Although at first appearing to be extremely divergent, the various approaches of the Hamburg-based Turkish 

artist Sakir Gökcebag revolve throughout around a liberation of the magical potential of the commonplace

 through specific transformations and subtle disruptions of the given order. Proceeding from the graphic arts, 

which he studied in Istanbul, the artist turned to painting and drawing, before focusing on the genres of

 installation and photography. “Timeless” – one of his first installation pieces – already contains strategic 

aspects that remain vital within his work. Gökcebag finds the inspiration for his interventions in his immediate 

environment: In architecture as well as in nature, in the concrete everyday object as well as in the abstract 

rules of geometry. In his manifold reflections, multiplications, and permutations he opens up surprising, 

humorous perspectives on the phenomena of ordinary life. Pivotal in his art is a play upon the contrasts 

between stringent structuring and unharnessed organic energy, the two-dimensional surface and 

three-dimensional space, the object and its representation, nature and culture. Not all is as it seems in 

Gökcebag’s baffling scenarios and spatial constructions. Even the most incredible situations the artist 

brings to view are often grounded in tangible reality disguised as an illusion.

 

The paradox of the factually rendered illusion also plays a central role in Gökcebag’s photographic works. 

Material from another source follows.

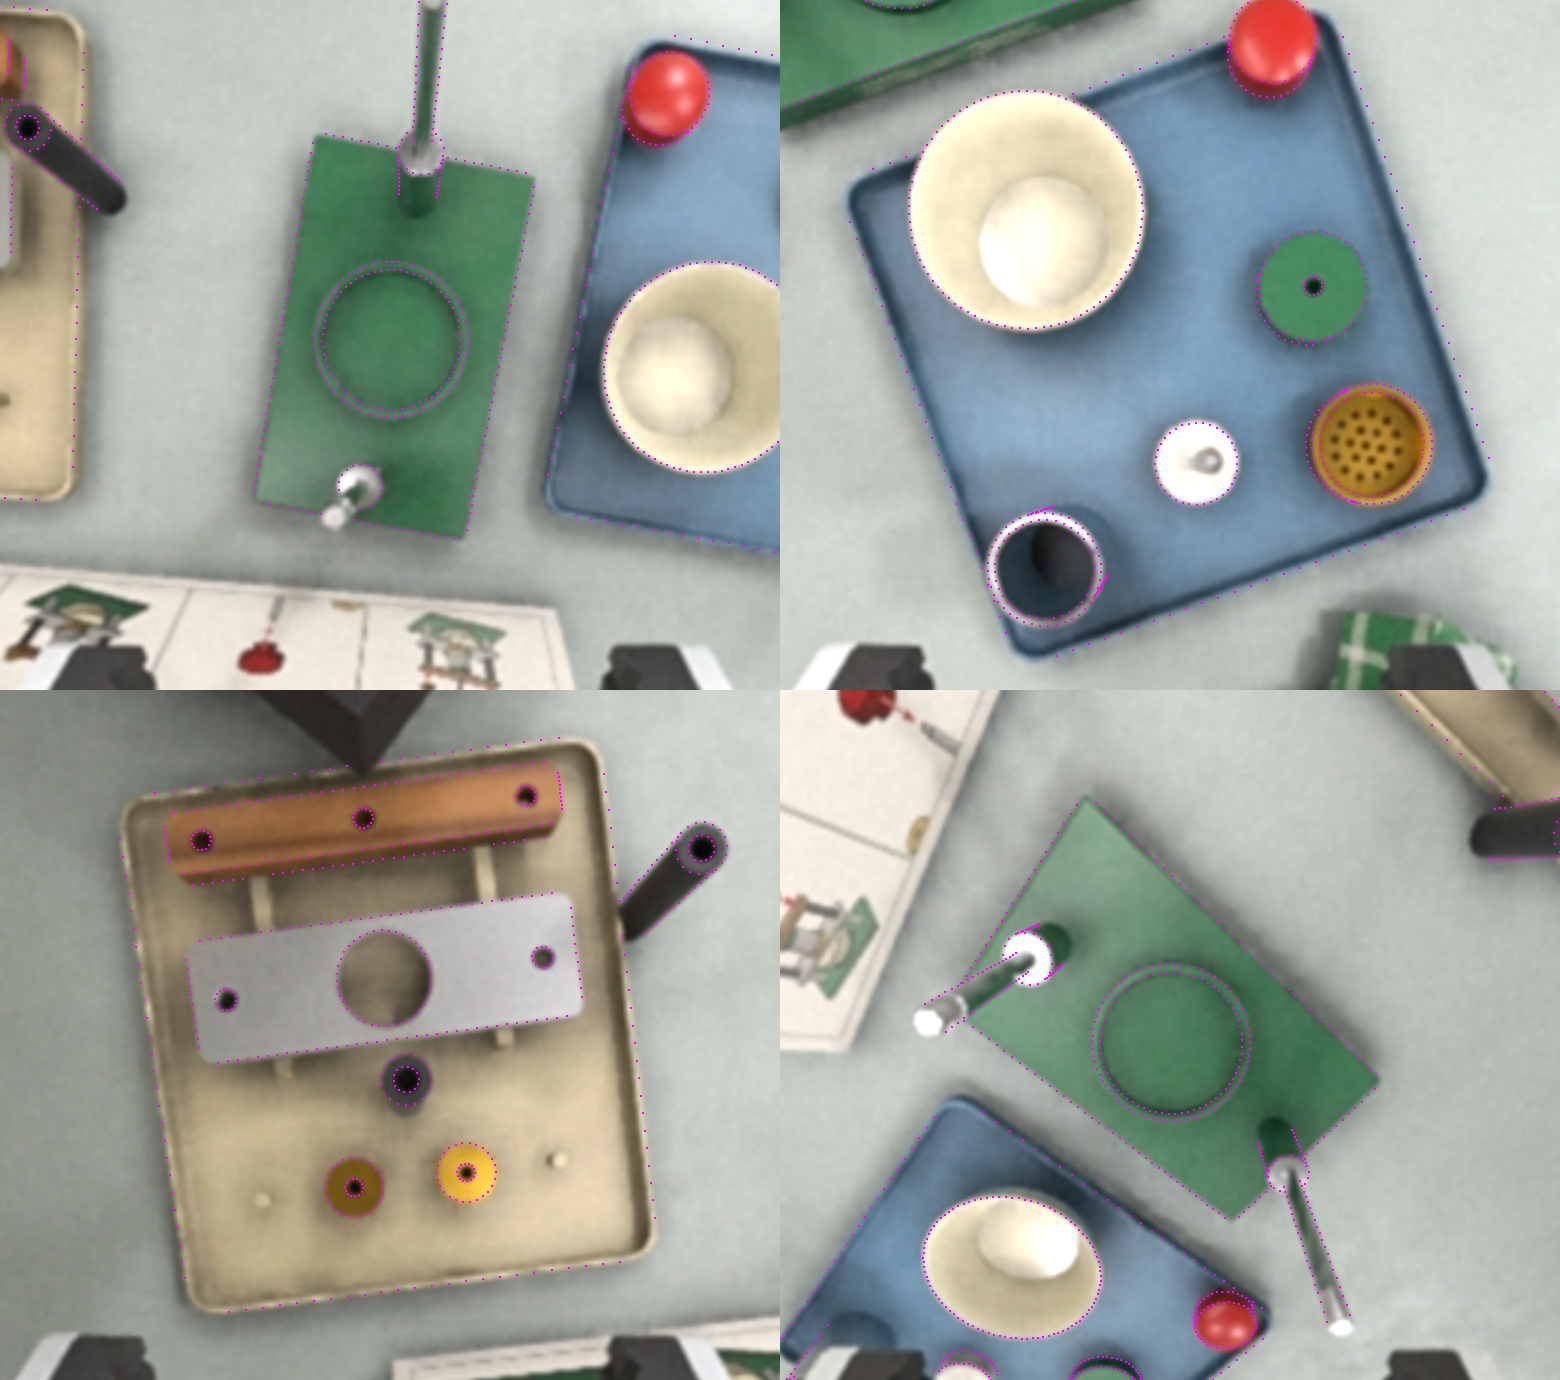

Thus, for example, in an earlier complex of C-prints on aluminum with sewings: self-portraits and shots of 

urban spaces and buildings, in which the artist inserted linear structures with needle and thread – in the 

shape of seemingly three-dimensional objects or reticular intertwinings as well as heightenings of existing 

contours within the image at hand. At closer view it becomes apparent that the graphic elements are not 

components of the photographed reality or indeed results of digital magic, but rather externally unfold a parallel 

dynamics on the surface of the picture. In a slightly different sense the levels of reality merge in a series 

of five C-prints from the year 2003, representing leaves from various trees and shrubs from a close-up angle. 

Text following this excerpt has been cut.